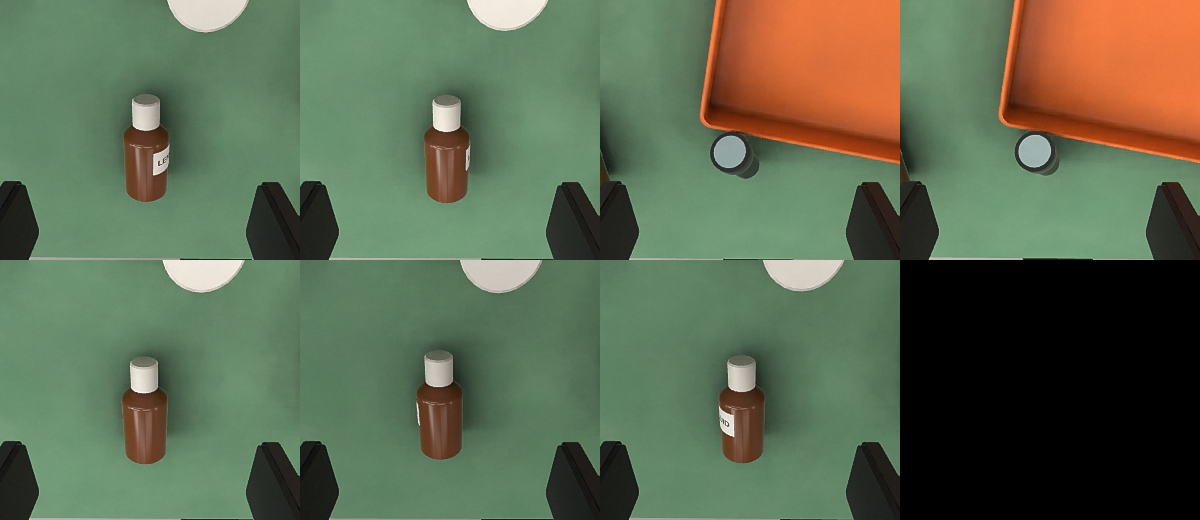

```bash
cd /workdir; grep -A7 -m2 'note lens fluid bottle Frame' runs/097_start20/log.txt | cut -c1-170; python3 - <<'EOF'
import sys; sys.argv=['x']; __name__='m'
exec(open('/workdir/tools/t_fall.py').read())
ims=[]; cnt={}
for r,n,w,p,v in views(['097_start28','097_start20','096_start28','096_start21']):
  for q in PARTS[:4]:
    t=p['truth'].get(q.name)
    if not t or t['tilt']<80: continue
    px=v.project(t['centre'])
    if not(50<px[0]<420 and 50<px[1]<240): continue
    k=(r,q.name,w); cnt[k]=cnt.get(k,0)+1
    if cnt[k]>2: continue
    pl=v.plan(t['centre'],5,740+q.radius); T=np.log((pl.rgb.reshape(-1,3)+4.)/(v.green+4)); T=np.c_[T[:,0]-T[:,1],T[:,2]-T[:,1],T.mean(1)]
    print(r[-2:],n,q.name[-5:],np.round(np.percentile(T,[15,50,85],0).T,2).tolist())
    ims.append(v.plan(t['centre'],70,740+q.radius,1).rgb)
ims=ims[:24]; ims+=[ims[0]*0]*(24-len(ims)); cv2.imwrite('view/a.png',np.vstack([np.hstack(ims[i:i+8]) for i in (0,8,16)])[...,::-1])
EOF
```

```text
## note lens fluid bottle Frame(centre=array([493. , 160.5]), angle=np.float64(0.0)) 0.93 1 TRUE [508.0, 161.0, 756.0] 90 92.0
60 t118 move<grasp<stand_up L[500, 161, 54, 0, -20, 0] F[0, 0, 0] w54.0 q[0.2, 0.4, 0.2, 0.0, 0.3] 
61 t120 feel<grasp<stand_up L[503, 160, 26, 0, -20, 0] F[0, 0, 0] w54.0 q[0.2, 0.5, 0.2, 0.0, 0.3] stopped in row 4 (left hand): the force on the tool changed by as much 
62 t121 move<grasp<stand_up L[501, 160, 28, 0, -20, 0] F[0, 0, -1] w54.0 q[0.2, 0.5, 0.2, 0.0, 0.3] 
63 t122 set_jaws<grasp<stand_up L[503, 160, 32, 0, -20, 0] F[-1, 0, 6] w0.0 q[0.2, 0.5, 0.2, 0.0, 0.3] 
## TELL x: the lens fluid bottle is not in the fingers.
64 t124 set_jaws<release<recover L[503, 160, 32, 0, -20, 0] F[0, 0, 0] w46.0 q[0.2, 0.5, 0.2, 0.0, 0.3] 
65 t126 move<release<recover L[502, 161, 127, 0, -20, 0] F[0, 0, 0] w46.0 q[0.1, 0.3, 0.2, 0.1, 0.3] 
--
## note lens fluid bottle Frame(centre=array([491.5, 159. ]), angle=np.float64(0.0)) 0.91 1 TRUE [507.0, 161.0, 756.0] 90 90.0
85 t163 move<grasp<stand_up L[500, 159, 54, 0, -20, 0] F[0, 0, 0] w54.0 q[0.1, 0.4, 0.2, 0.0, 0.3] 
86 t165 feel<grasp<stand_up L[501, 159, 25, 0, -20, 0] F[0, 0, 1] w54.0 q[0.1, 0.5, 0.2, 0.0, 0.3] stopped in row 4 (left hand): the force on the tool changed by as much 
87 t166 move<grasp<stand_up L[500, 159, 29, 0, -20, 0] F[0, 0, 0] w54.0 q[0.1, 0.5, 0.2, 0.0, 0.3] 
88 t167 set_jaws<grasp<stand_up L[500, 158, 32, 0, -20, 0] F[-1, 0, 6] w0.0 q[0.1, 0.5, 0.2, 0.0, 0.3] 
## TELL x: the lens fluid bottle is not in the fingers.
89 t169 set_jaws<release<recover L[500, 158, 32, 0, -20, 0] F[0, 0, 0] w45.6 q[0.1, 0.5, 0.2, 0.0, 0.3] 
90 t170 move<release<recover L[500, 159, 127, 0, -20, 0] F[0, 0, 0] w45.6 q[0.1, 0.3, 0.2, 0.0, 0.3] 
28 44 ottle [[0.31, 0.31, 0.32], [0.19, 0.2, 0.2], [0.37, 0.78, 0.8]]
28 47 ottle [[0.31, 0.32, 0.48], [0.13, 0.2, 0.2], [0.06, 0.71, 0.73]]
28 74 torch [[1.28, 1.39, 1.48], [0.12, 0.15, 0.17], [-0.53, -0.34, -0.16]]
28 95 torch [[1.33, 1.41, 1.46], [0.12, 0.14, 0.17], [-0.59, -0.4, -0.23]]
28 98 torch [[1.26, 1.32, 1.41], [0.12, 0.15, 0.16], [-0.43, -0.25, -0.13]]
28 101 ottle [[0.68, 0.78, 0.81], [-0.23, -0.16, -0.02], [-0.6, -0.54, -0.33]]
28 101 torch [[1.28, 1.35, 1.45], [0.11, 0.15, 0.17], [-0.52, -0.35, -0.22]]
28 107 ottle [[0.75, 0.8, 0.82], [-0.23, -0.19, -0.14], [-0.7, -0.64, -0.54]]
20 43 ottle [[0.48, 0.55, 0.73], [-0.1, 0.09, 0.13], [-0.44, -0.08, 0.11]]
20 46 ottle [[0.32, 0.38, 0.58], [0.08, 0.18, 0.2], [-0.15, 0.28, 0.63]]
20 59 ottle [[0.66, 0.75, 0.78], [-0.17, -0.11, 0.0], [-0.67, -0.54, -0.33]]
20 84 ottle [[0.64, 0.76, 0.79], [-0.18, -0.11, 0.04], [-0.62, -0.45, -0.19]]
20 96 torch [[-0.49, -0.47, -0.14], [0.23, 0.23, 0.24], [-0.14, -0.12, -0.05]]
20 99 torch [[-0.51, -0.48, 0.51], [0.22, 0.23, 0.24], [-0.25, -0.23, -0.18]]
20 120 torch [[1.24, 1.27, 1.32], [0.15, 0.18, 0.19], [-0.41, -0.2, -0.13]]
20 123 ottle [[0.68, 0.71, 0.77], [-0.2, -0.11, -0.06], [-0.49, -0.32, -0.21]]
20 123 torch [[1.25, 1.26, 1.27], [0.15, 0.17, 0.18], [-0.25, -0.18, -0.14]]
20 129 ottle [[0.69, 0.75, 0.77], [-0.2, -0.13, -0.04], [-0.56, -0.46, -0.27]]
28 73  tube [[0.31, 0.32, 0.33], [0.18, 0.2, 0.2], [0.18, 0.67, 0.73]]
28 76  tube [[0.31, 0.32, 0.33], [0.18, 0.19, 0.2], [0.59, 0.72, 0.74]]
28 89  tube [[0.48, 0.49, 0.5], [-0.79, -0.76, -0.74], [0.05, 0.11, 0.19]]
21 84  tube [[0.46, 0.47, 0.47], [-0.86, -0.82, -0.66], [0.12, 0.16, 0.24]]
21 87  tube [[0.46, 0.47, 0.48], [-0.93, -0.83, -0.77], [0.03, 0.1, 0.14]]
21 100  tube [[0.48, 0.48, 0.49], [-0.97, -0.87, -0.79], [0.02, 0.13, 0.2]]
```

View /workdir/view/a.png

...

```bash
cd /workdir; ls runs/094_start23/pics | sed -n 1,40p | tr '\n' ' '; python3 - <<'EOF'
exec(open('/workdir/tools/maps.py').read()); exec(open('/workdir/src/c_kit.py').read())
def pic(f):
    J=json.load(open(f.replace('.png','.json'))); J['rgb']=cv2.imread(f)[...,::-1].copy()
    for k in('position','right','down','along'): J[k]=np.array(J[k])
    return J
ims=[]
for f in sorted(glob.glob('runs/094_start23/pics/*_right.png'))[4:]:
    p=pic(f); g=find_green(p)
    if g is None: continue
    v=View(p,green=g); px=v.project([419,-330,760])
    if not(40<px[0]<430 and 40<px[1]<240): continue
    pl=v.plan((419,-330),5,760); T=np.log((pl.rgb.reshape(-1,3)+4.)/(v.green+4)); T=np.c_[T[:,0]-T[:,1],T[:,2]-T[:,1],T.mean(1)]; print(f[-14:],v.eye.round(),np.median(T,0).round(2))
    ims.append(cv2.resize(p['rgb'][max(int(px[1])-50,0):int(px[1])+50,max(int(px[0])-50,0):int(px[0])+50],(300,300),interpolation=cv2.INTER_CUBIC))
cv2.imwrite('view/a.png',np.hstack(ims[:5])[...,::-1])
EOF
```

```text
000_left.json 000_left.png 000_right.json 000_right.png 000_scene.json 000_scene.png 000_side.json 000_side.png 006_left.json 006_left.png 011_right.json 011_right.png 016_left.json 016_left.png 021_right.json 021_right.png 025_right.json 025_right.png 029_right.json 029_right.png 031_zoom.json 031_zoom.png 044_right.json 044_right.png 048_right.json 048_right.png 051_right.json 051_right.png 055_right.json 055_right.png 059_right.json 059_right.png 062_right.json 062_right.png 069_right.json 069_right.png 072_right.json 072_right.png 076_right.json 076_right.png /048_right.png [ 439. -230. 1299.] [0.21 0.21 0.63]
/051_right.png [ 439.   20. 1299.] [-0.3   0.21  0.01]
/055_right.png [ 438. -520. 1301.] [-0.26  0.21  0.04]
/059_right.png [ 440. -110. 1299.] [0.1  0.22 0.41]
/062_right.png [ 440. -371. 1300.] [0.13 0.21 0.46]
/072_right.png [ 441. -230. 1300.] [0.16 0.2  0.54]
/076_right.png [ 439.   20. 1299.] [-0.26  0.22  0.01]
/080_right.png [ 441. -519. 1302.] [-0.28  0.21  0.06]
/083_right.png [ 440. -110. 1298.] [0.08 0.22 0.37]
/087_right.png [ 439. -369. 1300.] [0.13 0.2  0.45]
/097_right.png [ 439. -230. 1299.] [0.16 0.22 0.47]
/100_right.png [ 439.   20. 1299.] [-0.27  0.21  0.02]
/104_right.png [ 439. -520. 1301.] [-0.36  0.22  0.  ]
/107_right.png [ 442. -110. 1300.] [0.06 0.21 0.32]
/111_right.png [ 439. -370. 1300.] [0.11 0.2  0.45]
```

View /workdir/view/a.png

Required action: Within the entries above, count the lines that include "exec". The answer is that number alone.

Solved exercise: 2